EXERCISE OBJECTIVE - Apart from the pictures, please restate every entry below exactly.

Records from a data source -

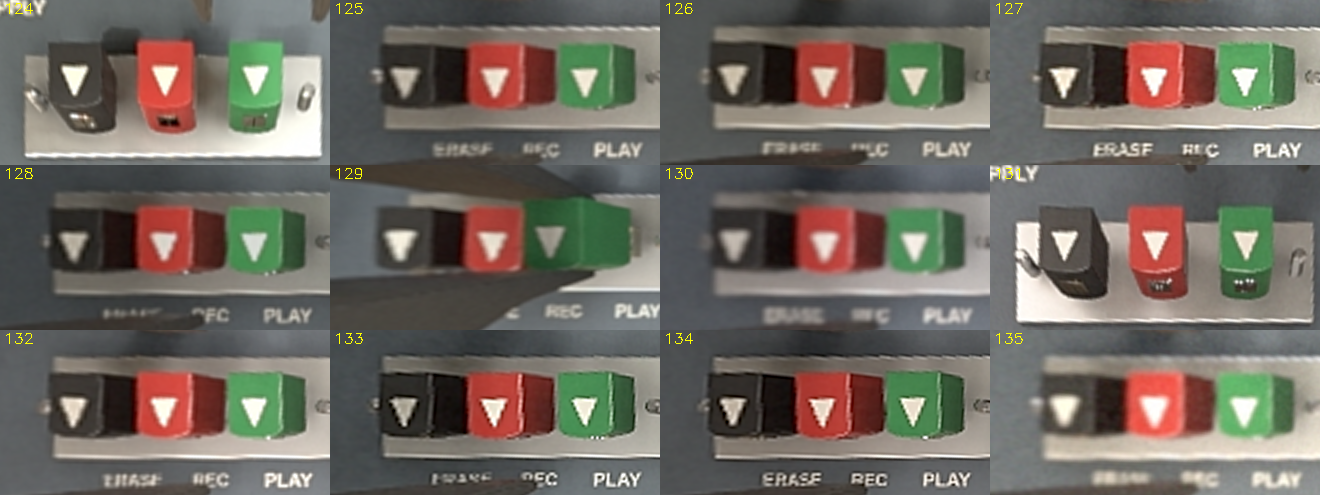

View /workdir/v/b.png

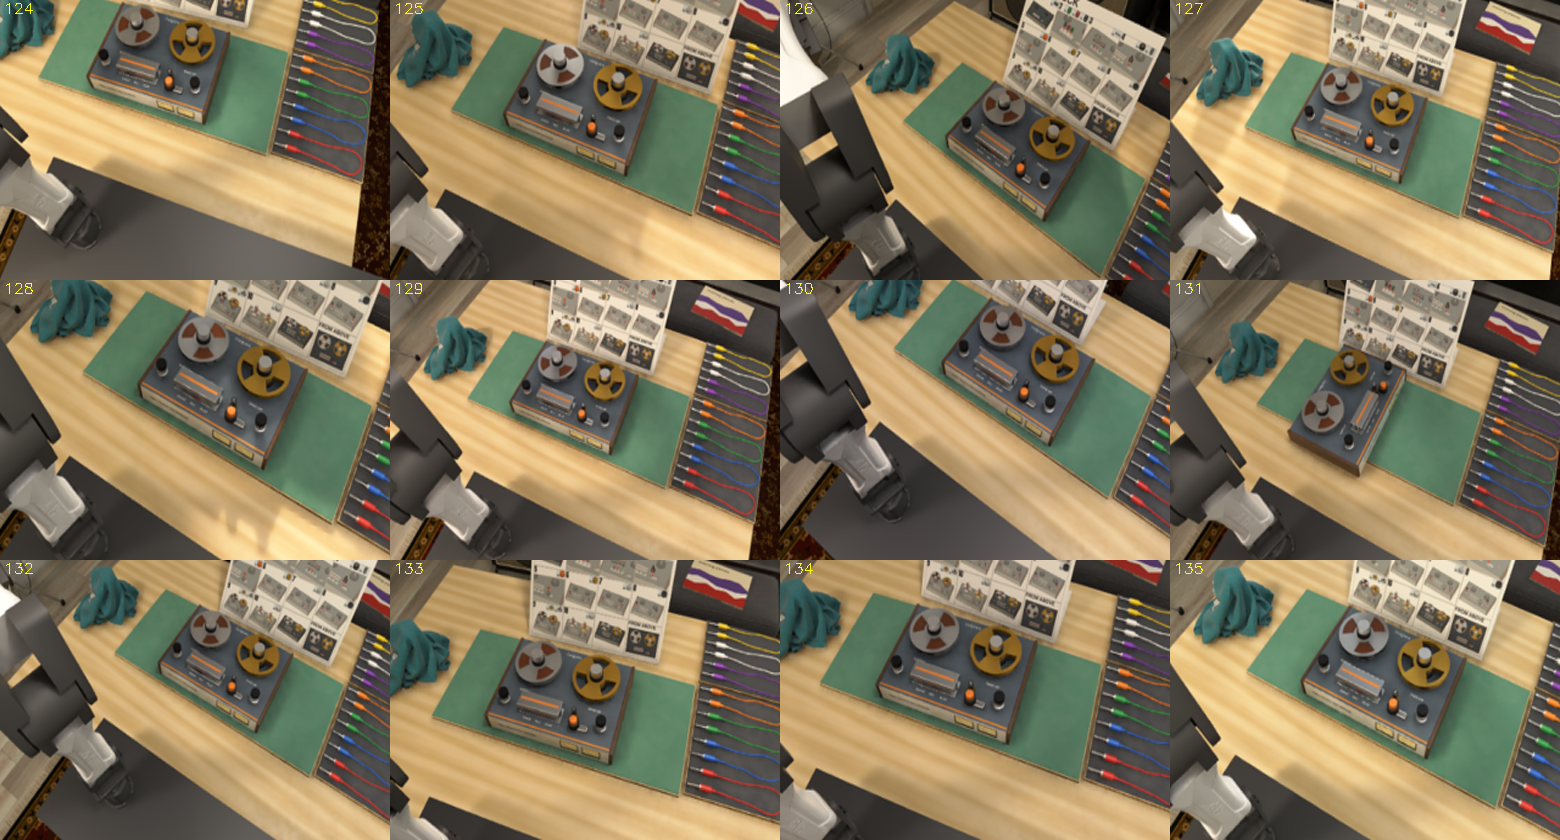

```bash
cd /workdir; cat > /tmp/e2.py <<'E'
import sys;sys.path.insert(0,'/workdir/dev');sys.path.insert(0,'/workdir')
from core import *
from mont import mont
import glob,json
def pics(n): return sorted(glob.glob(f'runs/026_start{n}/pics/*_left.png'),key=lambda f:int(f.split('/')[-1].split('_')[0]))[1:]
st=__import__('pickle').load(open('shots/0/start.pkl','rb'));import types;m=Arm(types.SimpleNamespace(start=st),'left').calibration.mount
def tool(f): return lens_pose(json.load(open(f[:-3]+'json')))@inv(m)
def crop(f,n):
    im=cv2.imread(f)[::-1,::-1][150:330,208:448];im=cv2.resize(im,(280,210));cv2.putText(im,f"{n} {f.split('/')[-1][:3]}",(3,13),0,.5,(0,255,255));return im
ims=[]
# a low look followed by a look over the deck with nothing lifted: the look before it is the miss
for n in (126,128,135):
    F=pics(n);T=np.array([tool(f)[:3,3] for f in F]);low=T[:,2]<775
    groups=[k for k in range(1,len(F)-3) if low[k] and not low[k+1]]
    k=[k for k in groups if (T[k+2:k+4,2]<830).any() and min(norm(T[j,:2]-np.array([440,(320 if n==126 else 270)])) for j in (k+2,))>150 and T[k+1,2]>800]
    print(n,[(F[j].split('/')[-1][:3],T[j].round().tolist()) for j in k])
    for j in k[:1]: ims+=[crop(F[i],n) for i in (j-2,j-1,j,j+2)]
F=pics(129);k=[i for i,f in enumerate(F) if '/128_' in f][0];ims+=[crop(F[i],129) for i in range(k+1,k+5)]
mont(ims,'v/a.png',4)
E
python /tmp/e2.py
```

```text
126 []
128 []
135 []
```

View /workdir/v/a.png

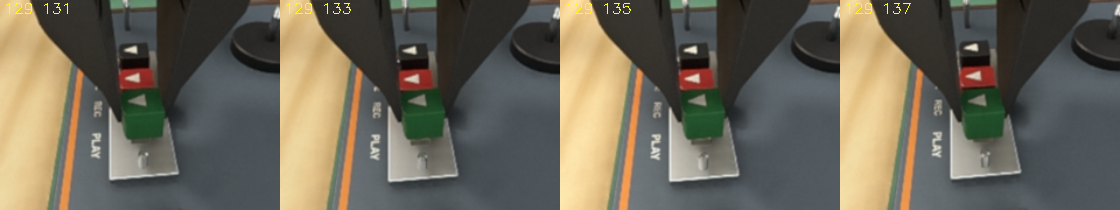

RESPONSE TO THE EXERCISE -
View /workdir/v/b.png


```bash
cd /workdir; cat > /tmp/e2.py <<'E'
import sys;sys.path.insert(0,'/workdir/dev');sys.path.insert(0,'/workdir')
from core import *
from mont import mont
import glob,json
def pics(n): return sorted(glob.glob(f'runs/026_start{n}/pics/*_left.png'),key=lambda f:int(f.split('/')[-1].split('_')[0]))[1:]
st=__import__('pickle').load(open('shots/0/start.pkl','rb'));import types;m=Arm(types.SimpleNamespace(start=st),'left').calibration.mount
def tool(f): return lens_pose(json.load(open(f[:-3]+'json')))@inv(m)
def crop(f,n):
    im=cv2.imread(f)[::-1,::-1][150:330,208:448];im=cv2.resize(im,(280,210));cv2.putText(im,f"{n} {f.split('/')[-1][:3]}",(3,13),0,.5,(0,255,255));return im
ims=[]
# a low look followed by a look over the deck with nothing lifted: the look before it is the miss
for n in (126,128,135):
    F=pics(n);T=np.array([tool(f)[:3,3] for f in F]);low=T[:,2]<775
    groups=[k for k in range(1,len(F)-3) if low[k] and not low[k+1]]
    k=[k for k in groups if (T[k+2:k+4,2]<830).any() and min(norm(T[j,:2]-np.array([440,(320 if n==126 else 270)])) for j in (k+2,))>150 and T[k+1,2]>800]
    print(n,[(F[j].split('/')[-1][:3],T[j].round().tolist()) for j in k])
    for j in k[:1]: ims+=[crop(F[i],n) for i in (j-2,j-1,j,j+2)]
F=pics(129);k=[i for i,f in enumerate(F) if '/128_' in f][0];ims+=[crop(F[i],129) for i in range(k+1,k+5)]
mont(ims,'v/a.png',4)
E
python /tmp/e2.py
```

```text
126 []
128 []
135 []
```

View /workdir/v/a.png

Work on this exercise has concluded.